In fact, I think I like it in here. It’s a safe place, a good place. Everything about this is good, happy.
It’s so much fun watching the twisted, black nubs at the tips of my fingers fall out and proper, glossy black claws grow in. My vision clears, sharpening, which is really cool, and I’m so excited to not need my glasses anymore. The splits in my skin knit together, leaving these neat-looking gray-black stripes in intricate patterns, even along old scars, like the lichtenberg figure on my right arm that faded away years ago.
I can’t imagine why I didn’t want to go back in here. I don’t want it to end, like all of my nerves are wrapped in my happiest childhood memories multiplied by looking up into Grace’s eyes as she held the epipen.
When the door to the box opens, I’m so excited to walk back out again. I can’t wait to see what happens next, and I’m so hungry I could eat…I could eat a lot.
The crowd cheers in my ears. I wave at the unseen figures as the lights go out, blowing kisses like I saw Erik do.
Erik’s such a great guy. It was really nice of him to give me that soup earlier. I hope they have more.
“Alright, that’s a wrap,” Rhian says, grinning her fanged smile. “You two are done for the day.”
“Rhian!” I shout in a sing-song voice. “Your hooves are so dainty. You sound like a tap dancer! We should go dancing!”
I grab her hands and pull her toward me in a simple box step.
She laughs, which is a fantastically beautiful sound. “Yup, Monsterizer’s working as normal.” She frees herself from my grasp and makes a drinking motion to someone in a crew shirt near the snack table.
“The obstacle course was so much fun!” I tell her excitedly, fists balled, bouncing on the tips of my bare, clawed toes. “Can I do it again! OH! We should go get Grace! She’d love this!”
“Alright, alright, calm down,” she smiles, a can of onion soup thrust into her hands by he stagehand. “You’ll get your chance at another physical challenge. Here, drink this.”
“Soup!” I cheer. “I love soup.”
I pop the soda can-style lid and feel the can flash heat under my fingers to perfect sipping temperature.

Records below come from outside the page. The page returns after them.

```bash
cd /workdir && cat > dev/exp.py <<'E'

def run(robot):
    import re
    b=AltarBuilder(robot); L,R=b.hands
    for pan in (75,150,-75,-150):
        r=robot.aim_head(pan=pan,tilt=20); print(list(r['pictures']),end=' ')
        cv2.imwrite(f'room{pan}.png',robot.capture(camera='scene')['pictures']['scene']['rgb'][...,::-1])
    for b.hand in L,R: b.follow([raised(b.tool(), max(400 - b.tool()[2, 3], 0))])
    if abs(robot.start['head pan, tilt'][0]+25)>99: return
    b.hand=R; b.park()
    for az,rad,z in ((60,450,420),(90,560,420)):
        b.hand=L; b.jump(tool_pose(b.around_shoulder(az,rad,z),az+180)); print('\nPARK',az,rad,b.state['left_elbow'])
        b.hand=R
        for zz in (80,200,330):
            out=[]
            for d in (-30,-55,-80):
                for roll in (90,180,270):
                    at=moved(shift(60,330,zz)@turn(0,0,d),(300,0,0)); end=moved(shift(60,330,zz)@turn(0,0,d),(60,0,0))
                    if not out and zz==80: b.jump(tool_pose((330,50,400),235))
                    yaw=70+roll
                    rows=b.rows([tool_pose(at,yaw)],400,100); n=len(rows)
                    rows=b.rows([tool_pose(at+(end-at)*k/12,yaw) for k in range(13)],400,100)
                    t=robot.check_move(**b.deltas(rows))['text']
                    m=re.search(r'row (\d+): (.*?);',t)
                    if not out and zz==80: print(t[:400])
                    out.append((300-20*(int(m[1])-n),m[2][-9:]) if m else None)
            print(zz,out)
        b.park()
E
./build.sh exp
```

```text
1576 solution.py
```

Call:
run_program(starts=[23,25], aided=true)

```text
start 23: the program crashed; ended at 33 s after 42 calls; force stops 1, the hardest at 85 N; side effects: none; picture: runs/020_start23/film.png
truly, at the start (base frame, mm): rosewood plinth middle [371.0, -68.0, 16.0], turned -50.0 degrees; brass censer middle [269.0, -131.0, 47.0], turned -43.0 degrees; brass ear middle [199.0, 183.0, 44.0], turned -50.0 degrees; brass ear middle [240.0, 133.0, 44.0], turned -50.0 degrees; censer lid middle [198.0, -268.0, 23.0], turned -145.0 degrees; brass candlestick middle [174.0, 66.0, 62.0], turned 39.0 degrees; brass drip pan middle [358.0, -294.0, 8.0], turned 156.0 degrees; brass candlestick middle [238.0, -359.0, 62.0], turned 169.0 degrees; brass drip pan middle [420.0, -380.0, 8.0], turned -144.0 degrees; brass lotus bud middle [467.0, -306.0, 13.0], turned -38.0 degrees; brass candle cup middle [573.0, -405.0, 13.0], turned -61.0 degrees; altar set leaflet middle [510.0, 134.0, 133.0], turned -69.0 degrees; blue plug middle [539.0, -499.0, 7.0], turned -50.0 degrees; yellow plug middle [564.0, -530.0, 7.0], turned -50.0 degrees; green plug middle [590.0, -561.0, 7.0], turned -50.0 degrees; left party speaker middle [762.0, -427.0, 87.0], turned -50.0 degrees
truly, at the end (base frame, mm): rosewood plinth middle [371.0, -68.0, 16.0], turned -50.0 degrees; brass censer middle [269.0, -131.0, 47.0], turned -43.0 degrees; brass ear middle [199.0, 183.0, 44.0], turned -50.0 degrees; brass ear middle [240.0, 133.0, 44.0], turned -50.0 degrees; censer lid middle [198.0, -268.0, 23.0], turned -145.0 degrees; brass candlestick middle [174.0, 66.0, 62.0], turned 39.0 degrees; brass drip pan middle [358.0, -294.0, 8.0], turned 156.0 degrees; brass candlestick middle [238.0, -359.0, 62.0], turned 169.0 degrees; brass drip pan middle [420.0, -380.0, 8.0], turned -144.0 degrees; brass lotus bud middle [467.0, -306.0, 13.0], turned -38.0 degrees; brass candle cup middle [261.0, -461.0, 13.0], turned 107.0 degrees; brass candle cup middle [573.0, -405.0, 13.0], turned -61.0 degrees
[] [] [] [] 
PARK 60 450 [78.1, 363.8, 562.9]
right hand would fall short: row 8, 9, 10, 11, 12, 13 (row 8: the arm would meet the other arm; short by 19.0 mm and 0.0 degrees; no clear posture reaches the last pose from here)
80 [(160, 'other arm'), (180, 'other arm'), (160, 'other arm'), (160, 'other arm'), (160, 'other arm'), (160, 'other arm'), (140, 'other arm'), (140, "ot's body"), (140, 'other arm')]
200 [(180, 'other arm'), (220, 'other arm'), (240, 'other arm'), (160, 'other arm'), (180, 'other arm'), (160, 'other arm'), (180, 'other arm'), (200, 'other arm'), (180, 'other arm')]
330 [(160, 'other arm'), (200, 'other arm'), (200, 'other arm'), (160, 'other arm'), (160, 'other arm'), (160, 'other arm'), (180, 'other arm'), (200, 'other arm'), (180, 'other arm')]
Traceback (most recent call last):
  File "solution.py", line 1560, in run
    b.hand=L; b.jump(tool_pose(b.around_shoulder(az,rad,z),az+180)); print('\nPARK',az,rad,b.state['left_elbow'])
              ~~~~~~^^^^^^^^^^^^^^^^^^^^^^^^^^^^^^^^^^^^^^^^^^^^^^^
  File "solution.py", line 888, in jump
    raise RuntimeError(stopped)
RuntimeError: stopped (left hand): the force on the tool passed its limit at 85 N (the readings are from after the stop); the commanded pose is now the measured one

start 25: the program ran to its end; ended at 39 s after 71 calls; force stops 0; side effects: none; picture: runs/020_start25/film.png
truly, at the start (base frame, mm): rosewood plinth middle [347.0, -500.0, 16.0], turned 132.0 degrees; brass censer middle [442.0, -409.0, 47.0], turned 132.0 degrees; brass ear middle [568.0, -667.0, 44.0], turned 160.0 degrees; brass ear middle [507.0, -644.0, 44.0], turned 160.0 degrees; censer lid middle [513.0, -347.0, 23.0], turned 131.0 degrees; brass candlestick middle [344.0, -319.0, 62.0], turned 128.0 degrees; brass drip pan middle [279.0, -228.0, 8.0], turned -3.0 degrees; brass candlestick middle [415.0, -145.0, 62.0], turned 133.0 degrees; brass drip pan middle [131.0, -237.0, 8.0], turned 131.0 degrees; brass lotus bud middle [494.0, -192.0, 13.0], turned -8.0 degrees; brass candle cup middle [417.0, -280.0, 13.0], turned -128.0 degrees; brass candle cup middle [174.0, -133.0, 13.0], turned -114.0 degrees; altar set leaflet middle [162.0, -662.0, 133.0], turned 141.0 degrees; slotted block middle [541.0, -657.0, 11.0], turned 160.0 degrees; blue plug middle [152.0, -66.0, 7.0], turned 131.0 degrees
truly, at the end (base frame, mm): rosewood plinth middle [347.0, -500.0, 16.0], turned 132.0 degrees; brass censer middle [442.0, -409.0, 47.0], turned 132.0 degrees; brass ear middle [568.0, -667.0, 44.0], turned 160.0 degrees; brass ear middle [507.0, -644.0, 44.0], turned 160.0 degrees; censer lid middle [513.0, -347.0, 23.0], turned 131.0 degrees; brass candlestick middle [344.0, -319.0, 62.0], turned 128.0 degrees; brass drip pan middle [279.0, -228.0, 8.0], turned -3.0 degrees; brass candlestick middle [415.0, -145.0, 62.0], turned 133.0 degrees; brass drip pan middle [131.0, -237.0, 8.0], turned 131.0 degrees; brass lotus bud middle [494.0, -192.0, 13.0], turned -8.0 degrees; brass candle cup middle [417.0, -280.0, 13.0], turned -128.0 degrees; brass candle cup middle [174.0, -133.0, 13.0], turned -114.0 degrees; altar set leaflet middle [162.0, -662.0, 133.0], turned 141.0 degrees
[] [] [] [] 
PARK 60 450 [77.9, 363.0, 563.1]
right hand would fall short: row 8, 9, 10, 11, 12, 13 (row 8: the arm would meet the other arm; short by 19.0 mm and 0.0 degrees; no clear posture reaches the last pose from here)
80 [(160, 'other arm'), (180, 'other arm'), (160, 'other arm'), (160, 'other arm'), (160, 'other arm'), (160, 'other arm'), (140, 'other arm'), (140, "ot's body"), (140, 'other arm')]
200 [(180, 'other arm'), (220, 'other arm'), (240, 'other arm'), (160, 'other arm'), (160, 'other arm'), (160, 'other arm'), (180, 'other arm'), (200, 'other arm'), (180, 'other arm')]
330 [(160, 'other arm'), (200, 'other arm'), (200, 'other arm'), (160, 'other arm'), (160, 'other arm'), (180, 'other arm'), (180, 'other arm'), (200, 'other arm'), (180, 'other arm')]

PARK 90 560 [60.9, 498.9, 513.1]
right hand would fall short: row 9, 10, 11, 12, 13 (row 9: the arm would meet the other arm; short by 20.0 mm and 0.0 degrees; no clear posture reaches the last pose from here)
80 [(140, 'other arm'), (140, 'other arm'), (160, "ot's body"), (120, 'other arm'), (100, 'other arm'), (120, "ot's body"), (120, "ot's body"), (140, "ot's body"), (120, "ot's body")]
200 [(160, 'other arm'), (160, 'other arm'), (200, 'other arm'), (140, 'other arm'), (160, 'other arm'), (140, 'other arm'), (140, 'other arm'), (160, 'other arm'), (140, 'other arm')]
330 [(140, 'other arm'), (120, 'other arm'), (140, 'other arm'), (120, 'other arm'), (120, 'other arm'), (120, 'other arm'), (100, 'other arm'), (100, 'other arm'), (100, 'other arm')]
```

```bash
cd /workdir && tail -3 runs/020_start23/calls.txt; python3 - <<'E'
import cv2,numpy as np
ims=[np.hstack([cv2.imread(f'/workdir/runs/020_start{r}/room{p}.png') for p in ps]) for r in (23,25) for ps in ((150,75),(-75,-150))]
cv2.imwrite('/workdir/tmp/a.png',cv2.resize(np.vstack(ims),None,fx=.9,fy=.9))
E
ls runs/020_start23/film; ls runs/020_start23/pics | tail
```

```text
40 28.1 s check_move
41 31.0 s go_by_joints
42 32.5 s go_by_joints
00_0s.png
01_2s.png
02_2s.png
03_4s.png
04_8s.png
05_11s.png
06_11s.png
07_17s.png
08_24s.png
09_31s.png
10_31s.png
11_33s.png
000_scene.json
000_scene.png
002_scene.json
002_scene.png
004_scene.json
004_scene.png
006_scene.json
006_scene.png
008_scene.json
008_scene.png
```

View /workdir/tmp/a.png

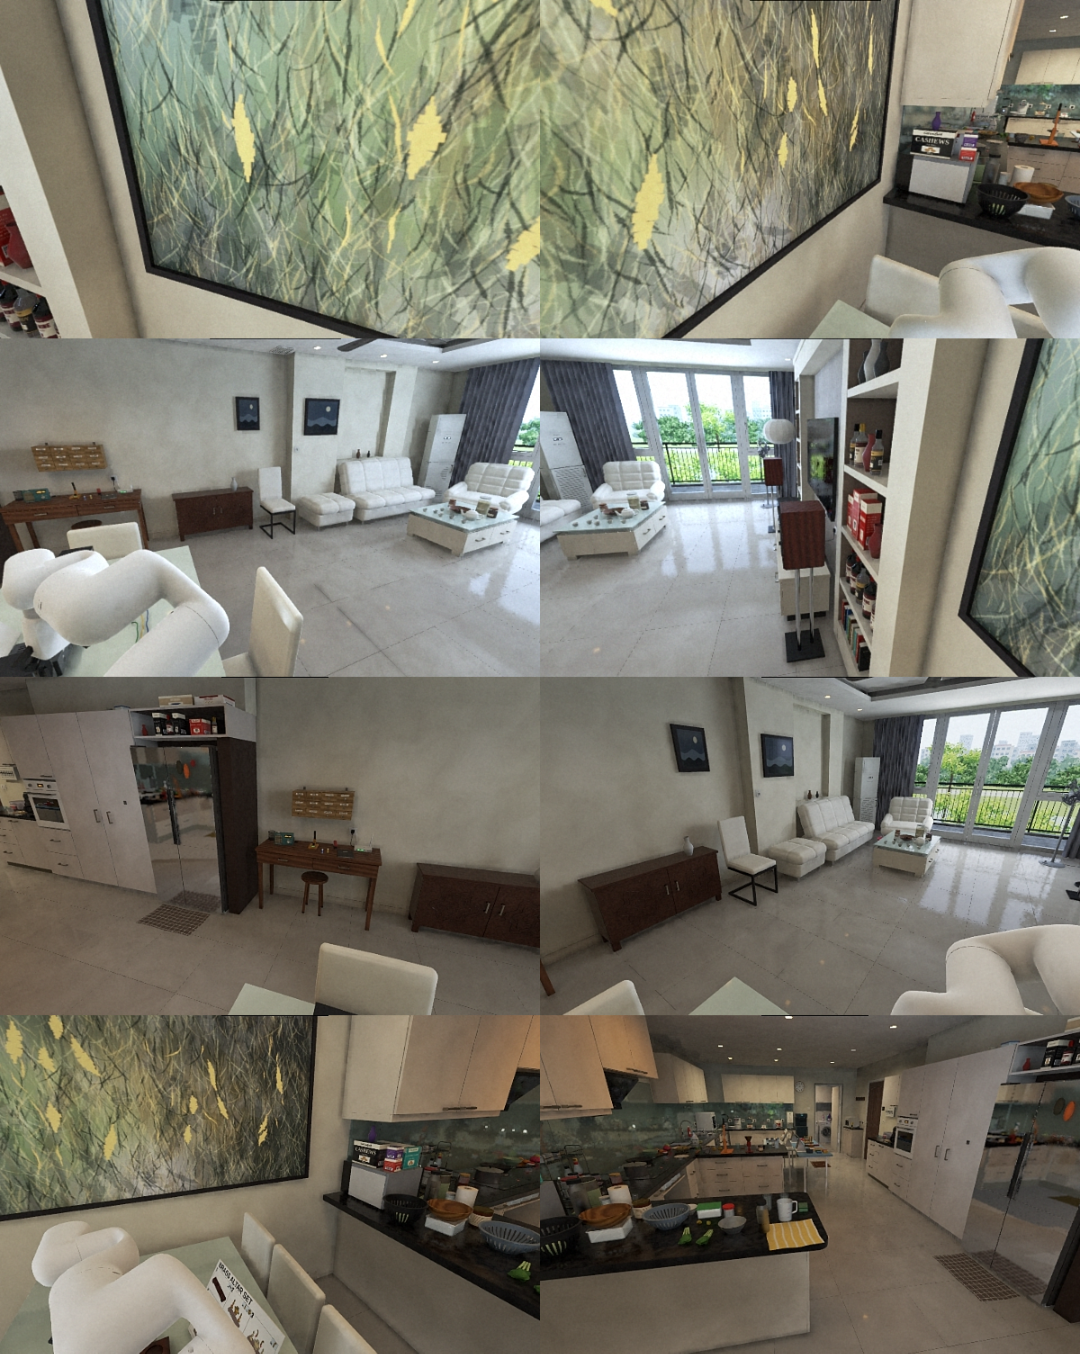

“And you can have all you want in your dressing room,” Rhian says in a placating tone. “You need a shower…you’ve been bleeding all over my set.”
“I love showers!” I tell her, draining the can, looking down at the lovely red color of my blood staining my sleep clothes.
“Well, you’ve got your own in your dressing room, and the audience voted you some clothes, too. Come on, I’ll take you there.”
“You’re so nice,” I tell her. “Just like…the nicest hoofed lady.”